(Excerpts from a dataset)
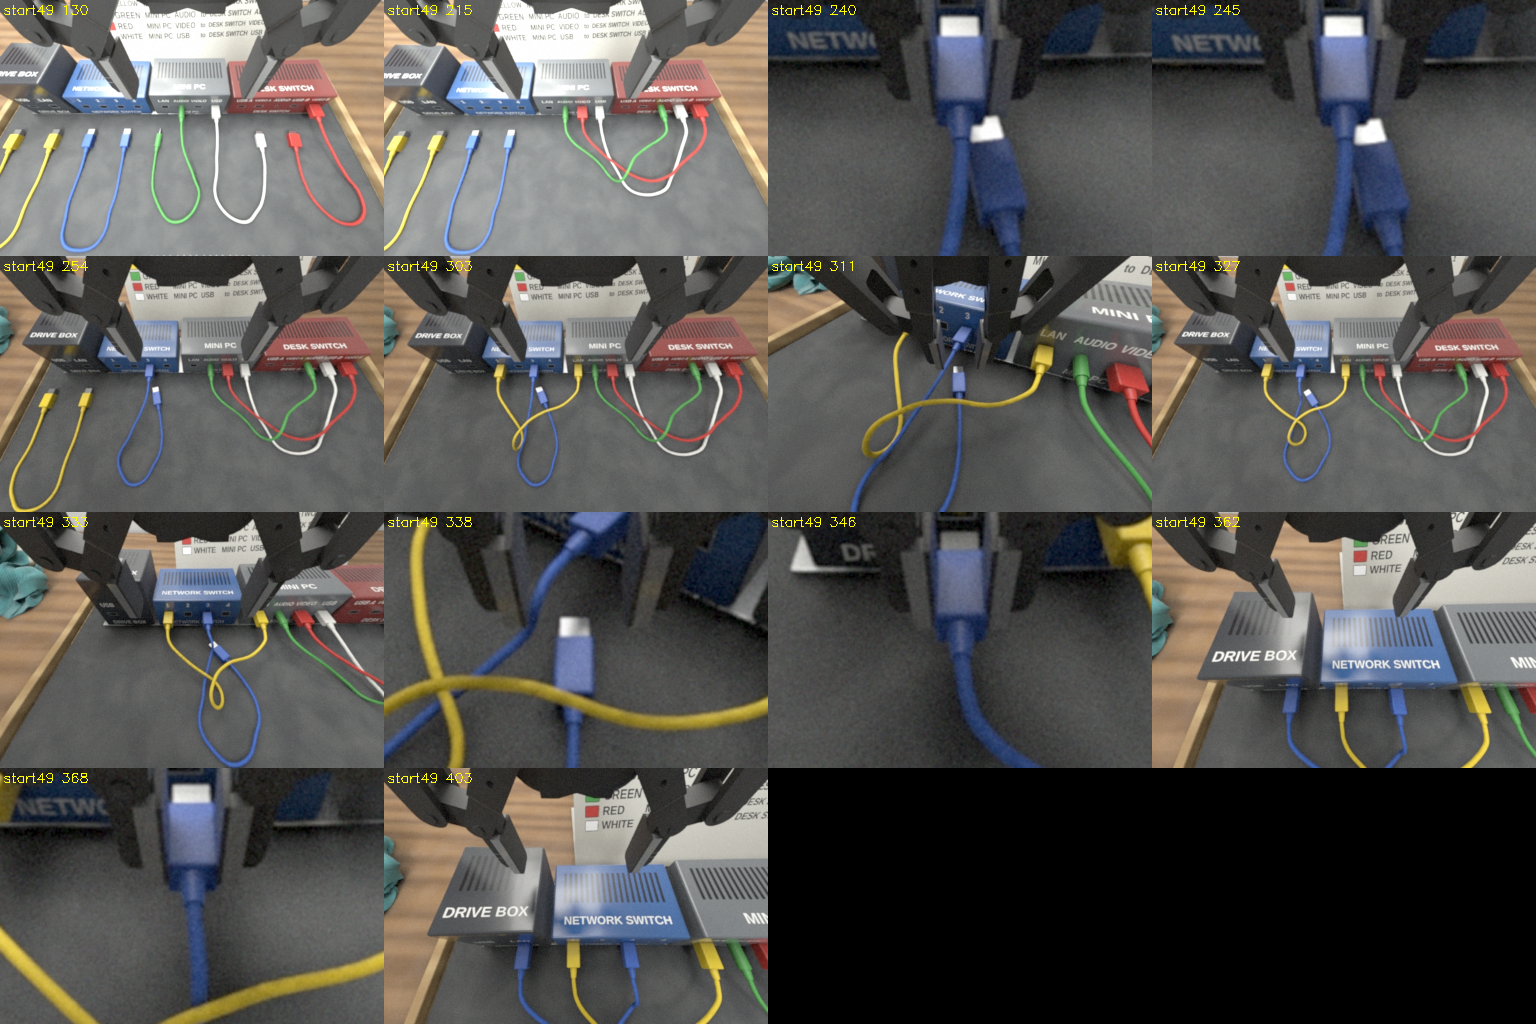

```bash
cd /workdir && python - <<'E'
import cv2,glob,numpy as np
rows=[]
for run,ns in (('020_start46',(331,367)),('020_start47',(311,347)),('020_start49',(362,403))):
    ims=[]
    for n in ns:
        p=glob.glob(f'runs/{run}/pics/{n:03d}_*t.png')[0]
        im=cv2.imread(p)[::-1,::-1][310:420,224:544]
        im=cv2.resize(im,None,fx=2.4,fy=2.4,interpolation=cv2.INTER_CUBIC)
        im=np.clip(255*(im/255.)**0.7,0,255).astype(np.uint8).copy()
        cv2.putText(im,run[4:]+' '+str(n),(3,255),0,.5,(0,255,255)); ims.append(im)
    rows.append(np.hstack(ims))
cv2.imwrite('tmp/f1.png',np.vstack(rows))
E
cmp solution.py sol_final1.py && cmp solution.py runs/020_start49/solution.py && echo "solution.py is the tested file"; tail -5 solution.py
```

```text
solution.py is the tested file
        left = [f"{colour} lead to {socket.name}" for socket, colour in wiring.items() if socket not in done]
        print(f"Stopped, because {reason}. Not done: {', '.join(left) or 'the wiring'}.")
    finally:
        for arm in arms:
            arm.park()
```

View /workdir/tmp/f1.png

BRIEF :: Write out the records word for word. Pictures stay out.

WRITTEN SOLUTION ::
```bash
cd /workdir && python - <<'E'
import cv2,glob,numpy as np
rows=[]
for run,ns in (('020_start46',(331,367)),('020_start47',(311,347)),('020_start49',(362,403))):
    ims=[]
    for n in ns:
        p=glob.glob(f'runs/{run}/pics/{n:03d}_*t.png')[0]
        im=cv2.imread(p)[::-1,::-1][310:420,224:544]
        im=cv2.resize(im,None,fx=2.4,fy=2.4,interpolation=cv2.INTER_CUBIC)
        im=np.clip(255*(im/255.)**0.7,0,255).astype(np.uint8).copy()
        cv2.putText(im,run[4:]+' '+str(n),(3,255),0,.5,(0,255,255)); ims.append(im)
    rows.append(np.hstack(ims))
cv2.imwrite('tmp/f1.png',np.vstack(rows))
E
cmp solution.py sol_final1.py && cmp solution.py runs/020_start49/solution.py && echo "solution.py is the tested file"; tail -5 solution.py
```

```text
solution.py is the tested file
        left = [f"{colour} lead to {socket.name}" for socket, colour in wiring.items() if socket not in done]
        print(f"Stopped, because {reason}. Not done: {', '.join(left) or 'the wiring'}.")
    finally:
        for arm in arms:
            arm.park()
```

View /workdir/tmp/f1.png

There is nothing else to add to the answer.